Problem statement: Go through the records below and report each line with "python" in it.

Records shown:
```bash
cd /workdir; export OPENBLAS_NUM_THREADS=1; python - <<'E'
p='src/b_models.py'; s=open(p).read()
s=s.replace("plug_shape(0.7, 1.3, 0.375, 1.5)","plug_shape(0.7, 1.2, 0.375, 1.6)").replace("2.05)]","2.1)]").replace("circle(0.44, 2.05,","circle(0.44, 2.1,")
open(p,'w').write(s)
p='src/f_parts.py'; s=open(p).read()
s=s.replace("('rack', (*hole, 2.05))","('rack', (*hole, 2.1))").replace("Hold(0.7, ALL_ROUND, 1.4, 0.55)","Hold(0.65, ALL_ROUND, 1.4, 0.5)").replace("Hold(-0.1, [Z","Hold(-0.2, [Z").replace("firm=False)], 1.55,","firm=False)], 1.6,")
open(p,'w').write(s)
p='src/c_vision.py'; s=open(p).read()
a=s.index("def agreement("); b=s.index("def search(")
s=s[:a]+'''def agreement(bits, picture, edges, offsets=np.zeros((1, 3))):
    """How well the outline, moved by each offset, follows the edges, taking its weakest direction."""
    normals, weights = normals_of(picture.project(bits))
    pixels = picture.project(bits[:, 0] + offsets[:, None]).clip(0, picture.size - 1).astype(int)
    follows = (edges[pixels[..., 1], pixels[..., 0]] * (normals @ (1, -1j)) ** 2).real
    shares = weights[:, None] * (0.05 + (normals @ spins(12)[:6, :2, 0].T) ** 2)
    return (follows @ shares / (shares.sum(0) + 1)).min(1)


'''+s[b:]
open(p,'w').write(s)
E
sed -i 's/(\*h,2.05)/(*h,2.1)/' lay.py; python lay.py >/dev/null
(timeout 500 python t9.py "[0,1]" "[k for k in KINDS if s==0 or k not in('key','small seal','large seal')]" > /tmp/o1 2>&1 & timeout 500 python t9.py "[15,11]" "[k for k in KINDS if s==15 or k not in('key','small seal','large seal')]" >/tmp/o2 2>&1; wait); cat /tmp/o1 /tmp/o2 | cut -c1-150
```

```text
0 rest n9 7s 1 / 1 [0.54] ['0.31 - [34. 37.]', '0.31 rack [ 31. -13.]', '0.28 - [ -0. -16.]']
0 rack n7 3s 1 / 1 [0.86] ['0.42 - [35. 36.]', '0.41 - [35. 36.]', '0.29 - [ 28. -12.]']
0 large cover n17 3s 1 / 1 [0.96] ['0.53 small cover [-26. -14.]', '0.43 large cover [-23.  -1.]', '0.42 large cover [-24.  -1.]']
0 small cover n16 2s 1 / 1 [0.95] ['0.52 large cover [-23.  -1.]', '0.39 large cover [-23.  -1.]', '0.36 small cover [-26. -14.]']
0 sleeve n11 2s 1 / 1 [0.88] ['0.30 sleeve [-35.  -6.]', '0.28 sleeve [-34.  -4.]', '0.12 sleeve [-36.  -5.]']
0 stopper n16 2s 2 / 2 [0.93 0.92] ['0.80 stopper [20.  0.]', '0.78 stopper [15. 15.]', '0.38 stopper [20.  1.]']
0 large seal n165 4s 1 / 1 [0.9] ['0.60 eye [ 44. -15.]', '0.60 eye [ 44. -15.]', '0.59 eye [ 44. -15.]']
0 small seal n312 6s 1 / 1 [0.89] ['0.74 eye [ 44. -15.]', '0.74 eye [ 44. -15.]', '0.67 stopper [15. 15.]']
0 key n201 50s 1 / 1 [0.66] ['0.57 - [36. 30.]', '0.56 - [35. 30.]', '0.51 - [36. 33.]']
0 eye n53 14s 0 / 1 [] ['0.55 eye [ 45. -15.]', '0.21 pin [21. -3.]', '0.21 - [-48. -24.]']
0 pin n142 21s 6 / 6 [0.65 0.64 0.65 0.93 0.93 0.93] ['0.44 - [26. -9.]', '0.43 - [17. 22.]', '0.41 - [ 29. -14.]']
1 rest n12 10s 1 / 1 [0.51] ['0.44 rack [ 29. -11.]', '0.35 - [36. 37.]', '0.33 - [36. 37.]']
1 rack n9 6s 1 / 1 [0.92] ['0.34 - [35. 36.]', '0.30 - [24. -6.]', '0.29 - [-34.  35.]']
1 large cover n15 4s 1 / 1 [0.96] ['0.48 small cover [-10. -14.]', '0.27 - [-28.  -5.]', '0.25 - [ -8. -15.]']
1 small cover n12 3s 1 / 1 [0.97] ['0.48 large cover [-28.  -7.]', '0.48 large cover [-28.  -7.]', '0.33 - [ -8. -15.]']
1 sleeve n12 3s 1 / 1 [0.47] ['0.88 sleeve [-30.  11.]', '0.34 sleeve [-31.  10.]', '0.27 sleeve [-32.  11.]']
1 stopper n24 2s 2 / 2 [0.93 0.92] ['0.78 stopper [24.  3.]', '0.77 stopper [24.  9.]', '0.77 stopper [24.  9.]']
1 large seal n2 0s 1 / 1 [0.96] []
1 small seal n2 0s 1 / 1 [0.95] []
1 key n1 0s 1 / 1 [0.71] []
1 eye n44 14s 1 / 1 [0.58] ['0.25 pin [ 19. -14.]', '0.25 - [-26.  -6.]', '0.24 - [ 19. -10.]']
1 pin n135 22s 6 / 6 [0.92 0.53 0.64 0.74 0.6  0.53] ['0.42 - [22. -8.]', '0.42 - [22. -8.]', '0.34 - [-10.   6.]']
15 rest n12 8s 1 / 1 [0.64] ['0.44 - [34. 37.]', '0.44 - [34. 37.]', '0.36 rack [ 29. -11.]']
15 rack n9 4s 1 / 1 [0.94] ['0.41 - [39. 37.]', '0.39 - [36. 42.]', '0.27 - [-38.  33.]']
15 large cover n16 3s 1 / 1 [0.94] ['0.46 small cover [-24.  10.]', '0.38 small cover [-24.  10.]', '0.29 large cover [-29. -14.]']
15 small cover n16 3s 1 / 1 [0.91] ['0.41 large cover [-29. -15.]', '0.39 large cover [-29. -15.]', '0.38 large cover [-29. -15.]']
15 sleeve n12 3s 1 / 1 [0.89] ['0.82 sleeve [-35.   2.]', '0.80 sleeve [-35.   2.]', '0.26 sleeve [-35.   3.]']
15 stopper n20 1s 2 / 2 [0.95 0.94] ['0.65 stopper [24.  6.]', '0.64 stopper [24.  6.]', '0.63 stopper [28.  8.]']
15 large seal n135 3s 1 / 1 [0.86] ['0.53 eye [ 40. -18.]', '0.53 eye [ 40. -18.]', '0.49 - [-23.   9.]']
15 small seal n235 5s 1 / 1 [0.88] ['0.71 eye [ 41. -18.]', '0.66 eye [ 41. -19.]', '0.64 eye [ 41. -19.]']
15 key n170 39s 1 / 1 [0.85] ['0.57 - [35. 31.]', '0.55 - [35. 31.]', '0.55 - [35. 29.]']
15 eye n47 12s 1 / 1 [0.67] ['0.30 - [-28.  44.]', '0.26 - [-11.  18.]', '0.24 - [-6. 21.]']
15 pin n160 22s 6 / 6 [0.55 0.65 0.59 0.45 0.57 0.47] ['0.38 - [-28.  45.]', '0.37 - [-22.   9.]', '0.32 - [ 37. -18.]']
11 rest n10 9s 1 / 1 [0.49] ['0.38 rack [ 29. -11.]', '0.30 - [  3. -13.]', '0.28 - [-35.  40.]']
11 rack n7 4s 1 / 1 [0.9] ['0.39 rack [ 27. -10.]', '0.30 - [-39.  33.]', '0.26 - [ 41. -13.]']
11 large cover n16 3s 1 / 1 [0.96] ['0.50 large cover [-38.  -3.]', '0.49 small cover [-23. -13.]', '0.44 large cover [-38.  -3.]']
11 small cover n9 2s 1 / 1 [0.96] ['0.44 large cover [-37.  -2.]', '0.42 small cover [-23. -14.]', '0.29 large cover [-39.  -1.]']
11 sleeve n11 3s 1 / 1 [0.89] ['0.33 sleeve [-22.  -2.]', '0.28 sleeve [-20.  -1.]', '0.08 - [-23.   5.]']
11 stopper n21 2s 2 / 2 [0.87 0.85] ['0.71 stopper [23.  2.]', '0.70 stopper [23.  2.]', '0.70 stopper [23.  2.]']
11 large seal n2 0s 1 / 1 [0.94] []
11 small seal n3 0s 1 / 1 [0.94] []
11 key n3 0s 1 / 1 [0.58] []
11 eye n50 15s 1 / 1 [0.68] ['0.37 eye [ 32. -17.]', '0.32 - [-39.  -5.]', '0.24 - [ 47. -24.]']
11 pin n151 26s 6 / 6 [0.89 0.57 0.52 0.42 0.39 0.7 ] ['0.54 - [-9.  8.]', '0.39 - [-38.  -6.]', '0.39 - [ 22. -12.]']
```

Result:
cd /workdir; export OPENBLAS_NUM_THREADS=1; python - <<'E'
sed -i 's/(\*h,2.05)/(*h,2.1)/' lay.py; python lay.py >/dev/null
(timeout 500 python t9.py "[0,1]" "[k for k in KINDS if s==0 or k not in('key','small seal','large seal')]" > /tmp/o1 2>&1 & timeout 500 python t9.py "[15,11]" "[k for k in KINDS if s==15 or k not in('key','small seal','large seal')]" >/tmp/o2 2>&1; wait); cat /tmp/o1 /tmp/o2 | cut -c1-150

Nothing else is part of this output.